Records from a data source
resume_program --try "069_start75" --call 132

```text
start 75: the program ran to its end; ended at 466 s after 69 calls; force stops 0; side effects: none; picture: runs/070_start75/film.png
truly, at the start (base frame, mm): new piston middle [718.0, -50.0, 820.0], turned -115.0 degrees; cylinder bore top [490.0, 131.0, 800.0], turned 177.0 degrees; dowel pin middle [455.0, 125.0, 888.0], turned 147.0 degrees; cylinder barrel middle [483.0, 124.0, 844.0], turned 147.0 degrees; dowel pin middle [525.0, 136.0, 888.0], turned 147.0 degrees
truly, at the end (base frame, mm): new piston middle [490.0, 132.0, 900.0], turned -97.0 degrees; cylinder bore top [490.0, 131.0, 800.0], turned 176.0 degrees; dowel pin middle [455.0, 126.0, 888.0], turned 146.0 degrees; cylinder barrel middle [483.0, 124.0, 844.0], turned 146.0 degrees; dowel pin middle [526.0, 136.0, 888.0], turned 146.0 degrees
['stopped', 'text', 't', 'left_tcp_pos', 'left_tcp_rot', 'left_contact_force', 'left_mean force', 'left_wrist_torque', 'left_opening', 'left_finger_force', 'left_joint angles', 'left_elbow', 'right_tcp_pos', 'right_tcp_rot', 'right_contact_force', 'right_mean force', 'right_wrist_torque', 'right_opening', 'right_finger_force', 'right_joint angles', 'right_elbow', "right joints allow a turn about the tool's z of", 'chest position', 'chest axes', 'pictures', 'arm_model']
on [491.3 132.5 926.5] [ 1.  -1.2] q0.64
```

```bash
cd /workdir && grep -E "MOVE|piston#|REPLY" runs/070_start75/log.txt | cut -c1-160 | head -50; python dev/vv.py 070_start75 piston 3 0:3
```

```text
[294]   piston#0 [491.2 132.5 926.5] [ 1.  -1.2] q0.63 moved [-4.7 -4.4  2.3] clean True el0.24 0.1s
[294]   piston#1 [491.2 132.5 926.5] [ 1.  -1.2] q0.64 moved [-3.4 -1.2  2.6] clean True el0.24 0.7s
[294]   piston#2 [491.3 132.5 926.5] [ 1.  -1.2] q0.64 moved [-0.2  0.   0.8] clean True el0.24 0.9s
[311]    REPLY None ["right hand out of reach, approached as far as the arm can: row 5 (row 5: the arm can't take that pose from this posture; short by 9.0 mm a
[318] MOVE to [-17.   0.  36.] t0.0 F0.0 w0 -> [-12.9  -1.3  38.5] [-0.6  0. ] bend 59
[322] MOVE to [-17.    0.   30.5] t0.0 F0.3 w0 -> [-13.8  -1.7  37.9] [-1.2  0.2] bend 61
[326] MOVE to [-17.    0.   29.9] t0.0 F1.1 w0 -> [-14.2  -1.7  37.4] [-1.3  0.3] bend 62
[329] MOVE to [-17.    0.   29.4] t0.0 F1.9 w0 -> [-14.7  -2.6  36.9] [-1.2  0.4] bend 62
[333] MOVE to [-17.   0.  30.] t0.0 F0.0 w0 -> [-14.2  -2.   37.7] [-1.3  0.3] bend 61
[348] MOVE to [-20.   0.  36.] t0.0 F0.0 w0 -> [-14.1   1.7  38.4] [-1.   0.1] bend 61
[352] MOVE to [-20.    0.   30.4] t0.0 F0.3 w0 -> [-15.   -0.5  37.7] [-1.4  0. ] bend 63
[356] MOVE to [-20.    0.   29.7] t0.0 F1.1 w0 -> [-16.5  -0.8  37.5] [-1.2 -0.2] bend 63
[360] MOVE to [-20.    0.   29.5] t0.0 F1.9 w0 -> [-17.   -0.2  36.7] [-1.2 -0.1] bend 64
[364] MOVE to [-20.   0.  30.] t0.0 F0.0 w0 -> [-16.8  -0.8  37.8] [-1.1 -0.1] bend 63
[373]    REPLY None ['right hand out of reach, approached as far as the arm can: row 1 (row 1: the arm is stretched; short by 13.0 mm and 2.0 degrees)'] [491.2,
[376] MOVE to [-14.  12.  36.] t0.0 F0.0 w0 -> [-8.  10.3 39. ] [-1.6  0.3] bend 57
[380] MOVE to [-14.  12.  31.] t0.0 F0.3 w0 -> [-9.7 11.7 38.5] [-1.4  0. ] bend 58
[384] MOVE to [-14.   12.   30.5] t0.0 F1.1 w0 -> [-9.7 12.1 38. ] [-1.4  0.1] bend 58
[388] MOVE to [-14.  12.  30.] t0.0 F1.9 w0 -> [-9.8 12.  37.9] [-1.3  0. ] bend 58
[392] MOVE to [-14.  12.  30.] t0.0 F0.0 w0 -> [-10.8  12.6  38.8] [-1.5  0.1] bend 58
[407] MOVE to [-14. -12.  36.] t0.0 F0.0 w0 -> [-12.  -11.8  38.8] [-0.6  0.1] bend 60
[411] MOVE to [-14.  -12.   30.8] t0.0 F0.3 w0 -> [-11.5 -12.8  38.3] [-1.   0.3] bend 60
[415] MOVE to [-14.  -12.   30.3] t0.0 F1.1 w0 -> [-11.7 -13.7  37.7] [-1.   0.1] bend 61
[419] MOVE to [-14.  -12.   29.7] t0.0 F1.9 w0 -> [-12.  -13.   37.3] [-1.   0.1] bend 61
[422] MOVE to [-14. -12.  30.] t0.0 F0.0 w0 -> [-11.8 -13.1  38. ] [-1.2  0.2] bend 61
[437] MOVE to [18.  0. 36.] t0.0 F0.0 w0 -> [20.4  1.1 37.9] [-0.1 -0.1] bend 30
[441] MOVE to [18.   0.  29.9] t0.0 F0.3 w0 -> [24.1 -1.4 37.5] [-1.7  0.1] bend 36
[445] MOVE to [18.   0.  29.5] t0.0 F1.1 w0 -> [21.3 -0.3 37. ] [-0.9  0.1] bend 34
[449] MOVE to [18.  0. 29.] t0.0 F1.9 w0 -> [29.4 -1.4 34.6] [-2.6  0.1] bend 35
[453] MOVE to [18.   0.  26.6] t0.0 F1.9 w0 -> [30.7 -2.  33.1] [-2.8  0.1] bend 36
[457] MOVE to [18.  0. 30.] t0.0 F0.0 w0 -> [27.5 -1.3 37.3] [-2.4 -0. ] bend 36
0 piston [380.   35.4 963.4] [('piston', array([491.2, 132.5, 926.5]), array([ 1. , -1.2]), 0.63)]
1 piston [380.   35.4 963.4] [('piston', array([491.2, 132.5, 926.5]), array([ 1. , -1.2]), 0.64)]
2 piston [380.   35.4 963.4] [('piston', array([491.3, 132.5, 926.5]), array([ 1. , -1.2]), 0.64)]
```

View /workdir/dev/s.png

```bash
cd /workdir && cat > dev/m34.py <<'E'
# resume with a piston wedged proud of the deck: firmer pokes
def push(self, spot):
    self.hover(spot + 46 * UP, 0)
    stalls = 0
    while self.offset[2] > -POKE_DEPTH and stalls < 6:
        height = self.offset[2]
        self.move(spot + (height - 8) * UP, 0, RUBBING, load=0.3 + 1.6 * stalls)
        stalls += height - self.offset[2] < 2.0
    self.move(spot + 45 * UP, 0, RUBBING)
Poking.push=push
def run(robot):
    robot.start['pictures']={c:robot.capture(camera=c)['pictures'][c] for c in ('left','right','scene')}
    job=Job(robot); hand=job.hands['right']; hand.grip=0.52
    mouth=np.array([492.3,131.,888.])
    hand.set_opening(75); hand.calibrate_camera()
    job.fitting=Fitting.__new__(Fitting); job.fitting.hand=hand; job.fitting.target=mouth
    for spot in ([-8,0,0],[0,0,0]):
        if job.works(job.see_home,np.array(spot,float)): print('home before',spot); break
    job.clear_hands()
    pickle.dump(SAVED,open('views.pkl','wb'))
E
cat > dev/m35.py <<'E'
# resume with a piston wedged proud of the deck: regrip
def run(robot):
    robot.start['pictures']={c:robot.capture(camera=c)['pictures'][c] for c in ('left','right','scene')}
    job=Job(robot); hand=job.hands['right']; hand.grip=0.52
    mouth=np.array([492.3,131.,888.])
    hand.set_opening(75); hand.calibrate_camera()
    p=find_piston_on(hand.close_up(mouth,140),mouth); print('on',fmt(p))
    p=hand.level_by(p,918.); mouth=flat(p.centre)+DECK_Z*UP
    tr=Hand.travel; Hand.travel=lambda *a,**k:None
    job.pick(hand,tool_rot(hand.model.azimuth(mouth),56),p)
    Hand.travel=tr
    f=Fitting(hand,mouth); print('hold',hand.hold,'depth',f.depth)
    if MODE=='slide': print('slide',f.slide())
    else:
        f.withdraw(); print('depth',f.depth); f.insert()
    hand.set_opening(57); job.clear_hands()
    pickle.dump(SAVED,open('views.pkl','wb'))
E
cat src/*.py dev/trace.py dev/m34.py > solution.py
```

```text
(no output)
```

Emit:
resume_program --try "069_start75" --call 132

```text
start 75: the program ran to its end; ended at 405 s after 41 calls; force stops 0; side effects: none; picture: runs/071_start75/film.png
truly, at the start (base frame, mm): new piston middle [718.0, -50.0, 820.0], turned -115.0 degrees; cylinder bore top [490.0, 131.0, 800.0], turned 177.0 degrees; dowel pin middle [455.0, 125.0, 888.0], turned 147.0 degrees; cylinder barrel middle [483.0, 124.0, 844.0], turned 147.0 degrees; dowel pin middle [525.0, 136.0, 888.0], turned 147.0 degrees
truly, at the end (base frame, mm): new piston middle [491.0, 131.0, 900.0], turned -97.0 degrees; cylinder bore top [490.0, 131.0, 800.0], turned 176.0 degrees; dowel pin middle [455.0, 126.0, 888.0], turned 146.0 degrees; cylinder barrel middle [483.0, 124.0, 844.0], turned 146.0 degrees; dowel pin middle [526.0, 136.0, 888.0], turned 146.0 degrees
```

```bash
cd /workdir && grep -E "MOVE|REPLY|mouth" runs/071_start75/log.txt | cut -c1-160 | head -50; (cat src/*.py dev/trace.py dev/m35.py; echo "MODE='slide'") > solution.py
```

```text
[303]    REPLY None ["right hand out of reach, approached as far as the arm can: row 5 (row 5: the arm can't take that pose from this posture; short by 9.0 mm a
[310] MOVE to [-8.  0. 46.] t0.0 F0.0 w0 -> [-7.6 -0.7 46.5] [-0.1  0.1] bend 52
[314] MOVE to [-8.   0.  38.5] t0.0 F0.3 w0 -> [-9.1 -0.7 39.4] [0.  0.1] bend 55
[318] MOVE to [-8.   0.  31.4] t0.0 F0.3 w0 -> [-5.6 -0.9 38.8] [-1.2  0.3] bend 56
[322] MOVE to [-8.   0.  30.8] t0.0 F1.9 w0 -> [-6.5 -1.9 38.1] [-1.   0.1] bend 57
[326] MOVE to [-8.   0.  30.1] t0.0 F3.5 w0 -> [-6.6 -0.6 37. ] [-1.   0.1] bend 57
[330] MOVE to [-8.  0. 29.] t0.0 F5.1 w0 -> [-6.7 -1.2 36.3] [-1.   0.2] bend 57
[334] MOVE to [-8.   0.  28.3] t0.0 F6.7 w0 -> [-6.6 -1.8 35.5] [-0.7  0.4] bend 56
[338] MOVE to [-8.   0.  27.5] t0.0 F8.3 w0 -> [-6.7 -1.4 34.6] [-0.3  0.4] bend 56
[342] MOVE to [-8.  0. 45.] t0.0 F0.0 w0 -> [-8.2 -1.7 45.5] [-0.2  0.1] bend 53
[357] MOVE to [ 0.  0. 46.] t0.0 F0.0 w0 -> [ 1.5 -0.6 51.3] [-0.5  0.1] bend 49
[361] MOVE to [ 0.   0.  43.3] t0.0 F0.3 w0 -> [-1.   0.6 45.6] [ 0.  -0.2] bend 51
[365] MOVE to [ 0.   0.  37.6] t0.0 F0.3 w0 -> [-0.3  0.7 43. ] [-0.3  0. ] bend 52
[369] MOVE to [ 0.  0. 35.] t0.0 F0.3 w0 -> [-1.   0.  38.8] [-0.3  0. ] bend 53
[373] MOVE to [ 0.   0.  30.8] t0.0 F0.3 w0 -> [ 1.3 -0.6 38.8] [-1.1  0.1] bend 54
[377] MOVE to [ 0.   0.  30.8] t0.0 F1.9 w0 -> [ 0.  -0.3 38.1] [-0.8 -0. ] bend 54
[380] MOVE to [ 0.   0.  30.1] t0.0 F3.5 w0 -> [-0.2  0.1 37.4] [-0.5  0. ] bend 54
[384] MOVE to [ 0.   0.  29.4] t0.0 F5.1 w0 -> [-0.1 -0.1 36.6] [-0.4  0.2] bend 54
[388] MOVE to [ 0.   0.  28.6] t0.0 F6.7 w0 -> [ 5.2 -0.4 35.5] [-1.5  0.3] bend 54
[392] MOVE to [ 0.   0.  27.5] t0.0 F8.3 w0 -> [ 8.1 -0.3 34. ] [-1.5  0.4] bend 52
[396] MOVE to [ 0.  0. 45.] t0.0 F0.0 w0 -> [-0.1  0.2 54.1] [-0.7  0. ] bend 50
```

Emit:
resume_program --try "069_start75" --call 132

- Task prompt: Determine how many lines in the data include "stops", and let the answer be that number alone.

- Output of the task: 2